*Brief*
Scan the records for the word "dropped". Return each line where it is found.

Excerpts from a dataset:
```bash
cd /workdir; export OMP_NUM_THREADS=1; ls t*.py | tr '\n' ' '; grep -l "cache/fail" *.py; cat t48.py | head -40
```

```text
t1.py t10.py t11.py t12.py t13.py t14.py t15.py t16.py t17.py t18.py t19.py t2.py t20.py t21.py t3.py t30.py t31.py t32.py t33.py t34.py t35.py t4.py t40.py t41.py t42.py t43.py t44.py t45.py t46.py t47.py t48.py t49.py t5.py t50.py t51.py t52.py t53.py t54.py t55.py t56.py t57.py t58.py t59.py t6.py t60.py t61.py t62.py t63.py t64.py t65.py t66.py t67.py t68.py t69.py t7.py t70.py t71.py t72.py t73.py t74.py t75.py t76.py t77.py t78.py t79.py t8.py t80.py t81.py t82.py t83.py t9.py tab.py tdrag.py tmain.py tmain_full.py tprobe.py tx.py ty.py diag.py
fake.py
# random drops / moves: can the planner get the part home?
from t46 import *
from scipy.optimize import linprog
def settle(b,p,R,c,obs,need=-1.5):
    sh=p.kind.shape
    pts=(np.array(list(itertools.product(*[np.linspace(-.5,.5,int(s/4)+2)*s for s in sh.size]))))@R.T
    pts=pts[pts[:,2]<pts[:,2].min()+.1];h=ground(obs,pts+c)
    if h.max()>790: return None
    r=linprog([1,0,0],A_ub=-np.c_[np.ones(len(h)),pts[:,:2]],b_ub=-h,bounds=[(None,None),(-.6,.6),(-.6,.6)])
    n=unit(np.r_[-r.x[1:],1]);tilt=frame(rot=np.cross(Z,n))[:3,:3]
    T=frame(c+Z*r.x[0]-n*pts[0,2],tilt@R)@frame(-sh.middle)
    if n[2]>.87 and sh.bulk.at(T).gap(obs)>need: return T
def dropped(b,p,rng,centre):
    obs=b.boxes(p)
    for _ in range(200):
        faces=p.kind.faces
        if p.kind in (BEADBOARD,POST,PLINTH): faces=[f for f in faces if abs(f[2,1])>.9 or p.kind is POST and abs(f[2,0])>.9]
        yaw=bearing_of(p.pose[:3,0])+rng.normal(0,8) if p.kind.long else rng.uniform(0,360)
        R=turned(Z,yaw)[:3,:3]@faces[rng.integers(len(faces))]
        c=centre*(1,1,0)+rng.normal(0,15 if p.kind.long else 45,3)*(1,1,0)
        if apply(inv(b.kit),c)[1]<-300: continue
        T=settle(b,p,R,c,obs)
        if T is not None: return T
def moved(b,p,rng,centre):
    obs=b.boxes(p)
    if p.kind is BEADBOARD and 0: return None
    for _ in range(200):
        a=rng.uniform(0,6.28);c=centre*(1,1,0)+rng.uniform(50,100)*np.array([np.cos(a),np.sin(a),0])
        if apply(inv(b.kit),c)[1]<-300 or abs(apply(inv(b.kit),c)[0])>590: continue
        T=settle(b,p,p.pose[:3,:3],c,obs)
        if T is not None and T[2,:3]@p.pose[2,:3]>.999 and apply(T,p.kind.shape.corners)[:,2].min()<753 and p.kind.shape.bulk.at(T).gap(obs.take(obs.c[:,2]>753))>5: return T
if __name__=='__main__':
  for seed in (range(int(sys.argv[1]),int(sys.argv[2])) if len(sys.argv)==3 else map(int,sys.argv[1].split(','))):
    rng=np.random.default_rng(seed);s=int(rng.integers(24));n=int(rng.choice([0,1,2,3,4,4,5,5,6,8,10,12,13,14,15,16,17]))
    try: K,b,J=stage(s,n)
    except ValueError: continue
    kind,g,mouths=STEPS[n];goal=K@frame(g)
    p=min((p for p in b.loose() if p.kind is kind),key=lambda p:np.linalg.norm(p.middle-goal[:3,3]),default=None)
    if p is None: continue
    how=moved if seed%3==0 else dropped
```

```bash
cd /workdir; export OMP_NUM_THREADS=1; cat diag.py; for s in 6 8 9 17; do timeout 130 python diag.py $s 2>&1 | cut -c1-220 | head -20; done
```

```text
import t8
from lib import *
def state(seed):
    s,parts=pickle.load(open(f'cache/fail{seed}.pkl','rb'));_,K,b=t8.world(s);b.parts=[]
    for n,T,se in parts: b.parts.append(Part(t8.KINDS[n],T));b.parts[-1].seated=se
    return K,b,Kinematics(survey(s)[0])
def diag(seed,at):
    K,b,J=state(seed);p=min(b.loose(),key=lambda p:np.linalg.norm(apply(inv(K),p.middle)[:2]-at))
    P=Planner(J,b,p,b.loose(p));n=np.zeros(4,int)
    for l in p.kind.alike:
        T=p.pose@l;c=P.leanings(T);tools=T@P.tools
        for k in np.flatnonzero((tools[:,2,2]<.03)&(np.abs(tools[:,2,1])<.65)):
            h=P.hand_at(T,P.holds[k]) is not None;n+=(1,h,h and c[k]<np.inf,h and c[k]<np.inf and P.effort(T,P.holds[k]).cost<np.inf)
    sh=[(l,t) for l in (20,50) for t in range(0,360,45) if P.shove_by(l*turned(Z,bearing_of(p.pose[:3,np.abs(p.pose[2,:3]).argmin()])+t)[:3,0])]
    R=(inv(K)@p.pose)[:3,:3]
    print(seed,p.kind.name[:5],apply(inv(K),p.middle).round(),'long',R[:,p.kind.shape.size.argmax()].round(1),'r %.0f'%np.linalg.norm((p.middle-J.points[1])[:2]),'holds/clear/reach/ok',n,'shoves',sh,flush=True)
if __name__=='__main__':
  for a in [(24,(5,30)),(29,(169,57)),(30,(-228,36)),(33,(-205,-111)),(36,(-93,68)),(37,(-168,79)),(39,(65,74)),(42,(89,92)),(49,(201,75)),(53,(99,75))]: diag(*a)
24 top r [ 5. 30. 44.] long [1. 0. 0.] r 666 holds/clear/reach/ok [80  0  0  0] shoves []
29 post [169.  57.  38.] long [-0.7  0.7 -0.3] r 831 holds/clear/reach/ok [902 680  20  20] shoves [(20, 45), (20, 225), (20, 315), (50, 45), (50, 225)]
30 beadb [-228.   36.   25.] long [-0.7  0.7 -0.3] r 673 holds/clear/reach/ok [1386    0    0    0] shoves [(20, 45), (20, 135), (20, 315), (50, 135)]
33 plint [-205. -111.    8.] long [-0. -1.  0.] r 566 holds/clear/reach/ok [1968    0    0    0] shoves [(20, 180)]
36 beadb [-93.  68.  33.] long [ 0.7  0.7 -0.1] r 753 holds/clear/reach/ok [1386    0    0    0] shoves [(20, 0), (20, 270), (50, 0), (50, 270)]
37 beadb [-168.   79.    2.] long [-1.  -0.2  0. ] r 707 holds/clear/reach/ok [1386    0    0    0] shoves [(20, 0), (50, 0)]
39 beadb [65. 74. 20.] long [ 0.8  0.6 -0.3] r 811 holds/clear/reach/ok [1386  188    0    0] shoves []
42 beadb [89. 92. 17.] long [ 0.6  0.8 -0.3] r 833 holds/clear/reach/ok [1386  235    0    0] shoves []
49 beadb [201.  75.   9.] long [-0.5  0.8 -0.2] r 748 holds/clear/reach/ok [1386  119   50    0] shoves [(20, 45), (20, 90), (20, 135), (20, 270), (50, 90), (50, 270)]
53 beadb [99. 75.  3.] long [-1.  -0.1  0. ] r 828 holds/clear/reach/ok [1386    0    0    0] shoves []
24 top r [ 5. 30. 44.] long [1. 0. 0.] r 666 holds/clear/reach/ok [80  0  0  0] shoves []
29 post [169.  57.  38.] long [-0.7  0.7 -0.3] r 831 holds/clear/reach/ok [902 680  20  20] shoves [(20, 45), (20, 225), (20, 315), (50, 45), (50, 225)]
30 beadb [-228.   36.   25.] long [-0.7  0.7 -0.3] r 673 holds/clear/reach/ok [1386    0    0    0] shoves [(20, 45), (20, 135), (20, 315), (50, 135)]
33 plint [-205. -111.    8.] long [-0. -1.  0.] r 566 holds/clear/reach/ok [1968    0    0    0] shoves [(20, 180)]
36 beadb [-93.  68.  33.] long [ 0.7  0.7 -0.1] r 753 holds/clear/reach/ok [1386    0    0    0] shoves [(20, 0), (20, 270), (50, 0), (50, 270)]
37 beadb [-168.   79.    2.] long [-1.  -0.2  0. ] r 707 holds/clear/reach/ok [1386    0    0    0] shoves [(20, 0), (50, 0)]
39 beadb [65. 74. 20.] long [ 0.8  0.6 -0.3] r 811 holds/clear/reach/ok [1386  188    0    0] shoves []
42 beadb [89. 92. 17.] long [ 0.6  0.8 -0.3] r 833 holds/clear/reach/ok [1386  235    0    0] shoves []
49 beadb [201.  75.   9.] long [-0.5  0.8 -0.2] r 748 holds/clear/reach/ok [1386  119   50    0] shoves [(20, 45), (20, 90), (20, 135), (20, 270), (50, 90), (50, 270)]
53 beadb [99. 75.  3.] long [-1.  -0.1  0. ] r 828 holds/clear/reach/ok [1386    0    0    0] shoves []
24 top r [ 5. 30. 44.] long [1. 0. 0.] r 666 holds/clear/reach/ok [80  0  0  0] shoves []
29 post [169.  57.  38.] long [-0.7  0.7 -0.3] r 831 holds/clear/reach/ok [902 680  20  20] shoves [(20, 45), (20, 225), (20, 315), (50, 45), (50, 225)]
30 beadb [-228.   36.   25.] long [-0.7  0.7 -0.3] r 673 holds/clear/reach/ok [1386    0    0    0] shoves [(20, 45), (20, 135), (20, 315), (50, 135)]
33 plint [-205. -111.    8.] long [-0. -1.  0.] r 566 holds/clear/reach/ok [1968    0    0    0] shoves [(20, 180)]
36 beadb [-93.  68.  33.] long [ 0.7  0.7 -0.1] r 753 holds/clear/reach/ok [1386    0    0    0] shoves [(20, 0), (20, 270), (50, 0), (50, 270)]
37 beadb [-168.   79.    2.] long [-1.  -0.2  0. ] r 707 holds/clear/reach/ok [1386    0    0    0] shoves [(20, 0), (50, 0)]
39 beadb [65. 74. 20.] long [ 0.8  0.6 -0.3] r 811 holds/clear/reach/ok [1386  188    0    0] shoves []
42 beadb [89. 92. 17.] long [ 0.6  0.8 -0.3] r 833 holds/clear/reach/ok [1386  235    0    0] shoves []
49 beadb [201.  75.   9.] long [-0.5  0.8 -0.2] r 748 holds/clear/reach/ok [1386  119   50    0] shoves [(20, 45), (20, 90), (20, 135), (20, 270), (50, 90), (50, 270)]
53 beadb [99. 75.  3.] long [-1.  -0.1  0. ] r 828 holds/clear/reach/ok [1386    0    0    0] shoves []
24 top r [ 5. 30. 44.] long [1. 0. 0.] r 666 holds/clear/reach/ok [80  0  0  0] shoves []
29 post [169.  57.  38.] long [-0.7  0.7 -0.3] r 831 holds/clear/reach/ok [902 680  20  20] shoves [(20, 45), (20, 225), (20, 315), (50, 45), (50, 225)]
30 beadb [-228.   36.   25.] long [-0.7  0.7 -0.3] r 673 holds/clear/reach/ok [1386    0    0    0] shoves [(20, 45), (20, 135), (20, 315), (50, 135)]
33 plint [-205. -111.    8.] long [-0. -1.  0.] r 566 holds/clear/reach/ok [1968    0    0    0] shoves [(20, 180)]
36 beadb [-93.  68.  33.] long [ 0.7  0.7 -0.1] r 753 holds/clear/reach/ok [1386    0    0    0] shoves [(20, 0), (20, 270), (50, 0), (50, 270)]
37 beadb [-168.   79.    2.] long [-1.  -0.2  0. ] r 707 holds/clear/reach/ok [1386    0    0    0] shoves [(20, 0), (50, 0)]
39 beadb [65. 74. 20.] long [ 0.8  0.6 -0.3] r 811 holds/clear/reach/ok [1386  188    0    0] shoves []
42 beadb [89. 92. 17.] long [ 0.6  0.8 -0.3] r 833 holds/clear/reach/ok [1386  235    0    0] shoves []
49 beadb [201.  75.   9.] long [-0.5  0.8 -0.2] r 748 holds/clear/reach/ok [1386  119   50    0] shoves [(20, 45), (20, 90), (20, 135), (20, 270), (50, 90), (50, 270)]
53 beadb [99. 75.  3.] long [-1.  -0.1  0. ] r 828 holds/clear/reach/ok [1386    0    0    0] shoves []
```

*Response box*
def dropped(b,p,rng,centre):
    how=moved if seed%3==0 else dropped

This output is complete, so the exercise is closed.